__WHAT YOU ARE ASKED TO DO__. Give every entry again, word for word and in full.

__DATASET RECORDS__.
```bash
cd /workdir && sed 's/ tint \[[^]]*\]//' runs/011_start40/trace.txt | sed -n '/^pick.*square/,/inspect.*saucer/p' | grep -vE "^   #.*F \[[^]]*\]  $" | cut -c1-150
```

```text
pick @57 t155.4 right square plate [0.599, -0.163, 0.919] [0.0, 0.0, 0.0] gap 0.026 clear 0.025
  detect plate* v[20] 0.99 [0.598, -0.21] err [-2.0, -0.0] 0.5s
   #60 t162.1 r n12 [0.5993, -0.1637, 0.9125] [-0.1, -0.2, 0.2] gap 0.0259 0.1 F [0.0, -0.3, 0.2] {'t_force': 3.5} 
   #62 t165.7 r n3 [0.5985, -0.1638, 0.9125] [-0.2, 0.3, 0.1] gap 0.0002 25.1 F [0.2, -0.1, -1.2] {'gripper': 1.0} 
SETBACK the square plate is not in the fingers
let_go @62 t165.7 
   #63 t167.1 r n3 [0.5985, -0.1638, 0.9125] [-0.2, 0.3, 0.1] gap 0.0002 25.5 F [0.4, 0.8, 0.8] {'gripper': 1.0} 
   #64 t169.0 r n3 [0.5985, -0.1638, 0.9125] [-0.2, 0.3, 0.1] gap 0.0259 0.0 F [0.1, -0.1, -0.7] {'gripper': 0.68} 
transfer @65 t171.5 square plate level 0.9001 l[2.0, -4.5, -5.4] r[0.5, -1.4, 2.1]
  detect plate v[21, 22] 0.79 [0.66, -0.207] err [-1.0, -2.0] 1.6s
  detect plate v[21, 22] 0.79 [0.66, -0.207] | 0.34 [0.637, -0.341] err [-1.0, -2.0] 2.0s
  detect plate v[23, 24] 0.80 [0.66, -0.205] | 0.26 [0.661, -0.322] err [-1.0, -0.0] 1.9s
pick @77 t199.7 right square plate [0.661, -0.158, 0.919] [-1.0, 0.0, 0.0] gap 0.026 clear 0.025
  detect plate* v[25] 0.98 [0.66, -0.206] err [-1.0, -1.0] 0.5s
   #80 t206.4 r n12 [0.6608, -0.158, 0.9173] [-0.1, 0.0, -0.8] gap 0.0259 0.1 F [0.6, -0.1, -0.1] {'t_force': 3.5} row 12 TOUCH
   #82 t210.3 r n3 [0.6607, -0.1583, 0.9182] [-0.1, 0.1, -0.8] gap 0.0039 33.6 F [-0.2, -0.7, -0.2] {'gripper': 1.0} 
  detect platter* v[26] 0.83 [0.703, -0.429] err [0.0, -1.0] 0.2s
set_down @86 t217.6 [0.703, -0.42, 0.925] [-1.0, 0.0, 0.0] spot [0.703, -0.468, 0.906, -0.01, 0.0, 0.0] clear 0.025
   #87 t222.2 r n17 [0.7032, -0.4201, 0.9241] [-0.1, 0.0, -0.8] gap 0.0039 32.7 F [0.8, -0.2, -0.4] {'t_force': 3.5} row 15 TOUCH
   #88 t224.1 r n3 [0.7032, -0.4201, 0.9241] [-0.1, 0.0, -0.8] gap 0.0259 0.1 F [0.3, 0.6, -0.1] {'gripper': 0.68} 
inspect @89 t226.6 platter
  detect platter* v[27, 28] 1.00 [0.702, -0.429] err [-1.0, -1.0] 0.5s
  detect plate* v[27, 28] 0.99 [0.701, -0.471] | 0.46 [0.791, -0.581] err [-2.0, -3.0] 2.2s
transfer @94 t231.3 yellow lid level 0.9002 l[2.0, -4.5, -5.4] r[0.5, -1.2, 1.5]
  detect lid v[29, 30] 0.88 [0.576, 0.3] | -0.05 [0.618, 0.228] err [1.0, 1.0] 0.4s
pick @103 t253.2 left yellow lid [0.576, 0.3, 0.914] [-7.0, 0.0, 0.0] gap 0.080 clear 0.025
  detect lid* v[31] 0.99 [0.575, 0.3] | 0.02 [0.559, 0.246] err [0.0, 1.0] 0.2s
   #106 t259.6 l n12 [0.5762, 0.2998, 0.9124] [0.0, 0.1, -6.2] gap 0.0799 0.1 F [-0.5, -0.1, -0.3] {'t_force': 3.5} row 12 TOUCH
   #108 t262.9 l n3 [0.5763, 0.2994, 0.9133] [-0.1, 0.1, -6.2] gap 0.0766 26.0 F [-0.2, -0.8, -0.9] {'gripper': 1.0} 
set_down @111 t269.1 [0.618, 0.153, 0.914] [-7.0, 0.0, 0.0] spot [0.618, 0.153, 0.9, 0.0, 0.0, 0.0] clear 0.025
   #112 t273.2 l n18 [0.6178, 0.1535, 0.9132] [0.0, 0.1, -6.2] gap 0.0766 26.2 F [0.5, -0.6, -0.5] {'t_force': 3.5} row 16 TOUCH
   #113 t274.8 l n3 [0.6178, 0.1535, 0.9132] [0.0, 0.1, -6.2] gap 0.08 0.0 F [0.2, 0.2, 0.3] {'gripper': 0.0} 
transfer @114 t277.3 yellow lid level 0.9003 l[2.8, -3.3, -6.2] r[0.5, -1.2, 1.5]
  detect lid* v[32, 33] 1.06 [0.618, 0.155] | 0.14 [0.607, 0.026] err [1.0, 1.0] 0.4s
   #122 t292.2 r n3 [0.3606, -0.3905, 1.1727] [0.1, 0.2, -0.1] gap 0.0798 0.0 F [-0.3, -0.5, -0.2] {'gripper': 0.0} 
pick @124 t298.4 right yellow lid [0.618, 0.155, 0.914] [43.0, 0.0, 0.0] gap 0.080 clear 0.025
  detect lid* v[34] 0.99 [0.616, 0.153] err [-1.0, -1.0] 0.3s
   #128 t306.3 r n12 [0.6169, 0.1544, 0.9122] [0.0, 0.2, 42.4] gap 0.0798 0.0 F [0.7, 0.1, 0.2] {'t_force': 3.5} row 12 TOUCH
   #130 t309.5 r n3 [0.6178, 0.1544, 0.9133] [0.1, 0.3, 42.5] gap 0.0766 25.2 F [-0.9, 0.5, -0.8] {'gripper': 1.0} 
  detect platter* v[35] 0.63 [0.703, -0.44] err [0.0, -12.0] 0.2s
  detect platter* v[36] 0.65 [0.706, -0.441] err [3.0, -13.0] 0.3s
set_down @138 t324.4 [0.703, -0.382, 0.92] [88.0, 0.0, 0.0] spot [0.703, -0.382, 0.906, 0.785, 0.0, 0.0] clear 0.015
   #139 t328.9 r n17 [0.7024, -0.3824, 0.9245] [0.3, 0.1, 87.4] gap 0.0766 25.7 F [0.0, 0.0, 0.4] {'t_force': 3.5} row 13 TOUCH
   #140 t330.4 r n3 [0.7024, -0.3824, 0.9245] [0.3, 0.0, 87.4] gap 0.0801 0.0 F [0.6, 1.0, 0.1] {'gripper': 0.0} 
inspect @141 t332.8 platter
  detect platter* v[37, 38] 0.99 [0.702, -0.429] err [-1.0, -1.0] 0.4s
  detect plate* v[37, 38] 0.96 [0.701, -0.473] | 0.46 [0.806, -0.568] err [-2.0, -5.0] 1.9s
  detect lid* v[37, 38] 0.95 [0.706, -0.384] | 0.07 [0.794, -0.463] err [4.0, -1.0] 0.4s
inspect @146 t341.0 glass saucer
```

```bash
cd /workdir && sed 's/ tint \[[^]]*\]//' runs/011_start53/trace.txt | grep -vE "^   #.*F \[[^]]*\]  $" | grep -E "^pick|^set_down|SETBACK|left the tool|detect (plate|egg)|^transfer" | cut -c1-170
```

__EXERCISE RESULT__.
```bash
cd /workdir && sed 's/ tint \[[^]]*\]//' runs/011_start40/trace.txt | sed -n '/^pick.*square/,/inspect.*saucer/p' | grep -vE "^   #.*F \[[^]]*\]  $" | cut -c1-150
```

```text
pick @57 t155.4 right square plate [0.599, -0.163, 0.919] [0.0, 0.0, 0.0] gap 0.026 clear 0.025
  detect plate* v[20] 0.99 [0.598, -0.21] err [-2.0, -0.0] 0.5s
   #60 t162.1 r n12 [0.5993, -0.1637, 0.9125] [-0.1, -0.2, 0.2] gap 0.0259 0.1 F [0.0, -0.3, 0.2] {'t_force': 3.5} 
   #62 t165.7 r n3 [0.5985, -0.1638, 0.9125] [-0.2, 0.3, 0.1] gap 0.0002 25.1 F [0.2, -0.1, -1.2] {'gripper': 1.0} 
SETBACK the square plate is not in the fingers
let_go @62 t165.7 
   #63 t167.1 r n3 [0.5985, -0.1638, 0.9125] [-0.2, 0.3, 0.1] gap 0.0002 25.5 F [0.4, 0.8, 0.8] {'gripper': 1.0} 
   #64 t169.0 r n3 [0.5985, -0.1638, 0.9125] [-0.2, 0.3, 0.1] gap 0.0259 0.0 F [0.1, -0.1, -0.7] {'gripper': 0.68} 
transfer @65 t171.5 square plate level 0.9001 l[2.0, -4.5, -5.4] r[0.5, -1.4, 2.1]
  detect plate v[21, 22] 0.79 [0.66, -0.207] err [-1.0, -2.0] 1.6s
  detect plate v[21, 22] 0.79 [0.66, -0.207] | 0.34 [0.637, -0.341] err [-1.0, -2.0] 2.0s
  detect plate v[23, 24] 0.80 [0.66, -0.205] | 0.26 [0.661, -0.322] err [-1.0, -0.0] 1.9s
pick @77 t199.7 right square plate [0.661, -0.158, 0.919] [-1.0, 0.0, 0.0] gap 0.026 clear 0.025
  detect plate* v[25] 0.98 [0.66, -0.206] err [-1.0, -1.0] 0.5s
   #80 t206.4 r n12 [0.6608, -0.158, 0.9173] [-0.1, 0.0, -0.8] gap 0.0259 0.1 F [0.6, -0.1, -0.1] {'t_force': 3.5} row 12 TOUCH
   #82 t210.3 r n3 [0.6607, -0.1583, 0.9182] [-0.1, 0.1, -0.8] gap 0.0039 33.6 F [-0.2, -0.7, -0.2] {'gripper': 1.0} 
  detect platter* v[26] 0.83 [0.703, -0.429] err [0.0, -1.0] 0.2s
set_down @86 t217.6 [0.703, -0.42, 0.925] [-1.0, 0.0, 0.0] spot [0.703, -0.468, 0.906, -0.01, 0.0, 0.0] clear 0.025
   #87 t222.2 r n17 [0.7032, -0.4201, 0.9241] [-0.1, 0.0, -0.8] gap 0.0039 32.7 F [0.8, -0.2, -0.4] {'t_force': 3.5} row 15 TOUCH
   #88 t224.1 r n3 [0.7032, -0.4201, 0.9241] [-0.1, 0.0, -0.8] gap 0.0259 0.1 F [0.3, 0.6, -0.1] {'gripper': 0.68} 
inspect @89 t226.6 platter
  detect platter* v[27, 28] 1.00 [0.702, -0.429] err [-1.0, -1.0] 0.5s
  detect plate* v[27, 28] 0.99 [0.701, -0.471] | 0.46 [0.791, -0.581] err [-2.0, -3.0] 2.2s
transfer @94 t231.3 yellow lid level 0.9002 l[2.0, -4.5, -5.4] r[0.5, -1.2, 1.5]
  detect lid v[29, 30] 0.88 [0.576, 0.3] | -0.05 [0.618, 0.228] err [1.0, 1.0] 0.4s
pick @103 t253.2 left yellow lid [0.576, 0.3, 0.914] [-7.0, 0.0, 0.0] gap 0.080 clear 0.025
  detect lid* v[31] 0.99 [0.575, 0.3] | 0.02 [0.559, 0.246] err [0.0, 1.0] 0.2s
   #106 t259.6 l n12 [0.5762, 0.2998, 0.9124] [0.0, 0.1, -6.2] gap 0.0799 0.1 F [-0.5, -0.1, -0.3] {'t_force': 3.5} row 12 TOUCH
   #108 t262.9 l n3 [0.5763, 0.2994, 0.9133] [-0.1, 0.1, -6.2] gap 0.0766 26.0 F [-0.2, -0.8, -0.9] {'gripper': 1.0} 
set_down @111 t269.1 [0.618, 0.153, 0.914] [-7.0, 0.0, 0.0] spot [0.618, 0.153, 0.9, 0.0, 0.0, 0.0] clear 0.025
   #112 t273.2 l n18 [0.6178, 0.1535, 0.9132] [0.0, 0.1, -6.2] gap 0.0766 26.2 F [0.5, -0.6, -0.5] {'t_force': 3.5} row 16 TOUCH
   #113 t274.8 l n3 [0.6178, 0.1535, 0.9132] [0.0, 0.1, -6.2] gap 0.08 0.0 F [0.2, 0.2, 0.3] {'gripper': 0.0} 
transfer @114 t277.3 yellow lid level 0.9003 l[2.8, -3.3, -6.2] r[0.5, -1.2, 1.5]
  detect lid* v[32, 33] 1.06 [0.618, 0.155] | 0.14 [0.607, 0.026] err [1.0, 1.0] 0.4s
   #122 t292.2 r n3 [0.3606, -0.3905, 1.1727] [0.1, 0.2, -0.1] gap 0.0798 0.0 F [-0.3, -0.5, -0.2] {'gripper': 0.0} 
pick @124 t298.4 right yellow lid [0.618, 0.155, 0.914] [43.0, 0.0, 0.0] gap 0.080 clear 0.025
  detect lid* v[34] 0.99 [0.616, 0.153] err [-1.0, -1.0] 0.3s
   #128 t306.3 r n12 [0.6169, 0.1544, 0.9122] [0.0, 0.2, 42.4] gap 0.0798 0.0 F [0.7, 0.1, 0.2] {'t_force': 3.5} row 12 TOUCH
   #130 t309.5 r n3 [0.6178, 0.1544, 0.9133] [0.1, 0.3, 42.5] gap 0.0766 25.2 F [-0.9, 0.5, -0.8] {'gripper': 1.0} 
  detect platter* v[35] 0.63 [0.703, -0.44] err [0.0, -12.0] 0.2s
  detect platter* v[36] 0.65 [0.706, -0.441] err [3.0, -13.0] 0.3s
set_down @138 t324.4 [0.703, -0.382, 0.92] [88.0, 0.0, 0.0] spot [0.703, -0.382, 0.906, 0.785, 0.0, 0.0] clear 0.015
   #139 t328.9 r n17 [0.7024, -0.3824, 0.9245] [0.3, 0.1, 87.4] gap 0.0766 25.7 F [0.0, 0.0, 0.4] {'t_force': 3.5} row 13 TOUCH
   #140 t330.4 r n3 [0.7024, -0.3824, 0.9245] [0.3, 0.0, 87.4] gap 0.0801 0.0 F [0.6, 1.0, 0.1] {'gripper': 0.0} 
inspect @141 t332.8 platter
  detect platter* v[37, 38] 0.99 [0.702, -0.429] err [-1.0, -1.0] 0.4s
  detect plate* v[37, 38] 0.96 [0.701, -0.473] | 0.46 [0.806, -0.568] err [-2.0, -5.0] 1.9s
  detect lid* v[37, 38] 0.95 [0.706, -0.384] | 0.07 [0.794, -0.463] err [4.0, -1.0] 0.4s
inspect @146 t341.0 glass saucer
```

```bash
cd /workdir && sed 's/ tint \[[^]]*\]//' runs/011_start53/trace.txt | grep -vE "^   #.*F \[[^]]*\]  $" | grep -E "^pick|^set_down|SETBACK|left the tool|detect (plate|egg)|^transfer" | cut -c1-170
```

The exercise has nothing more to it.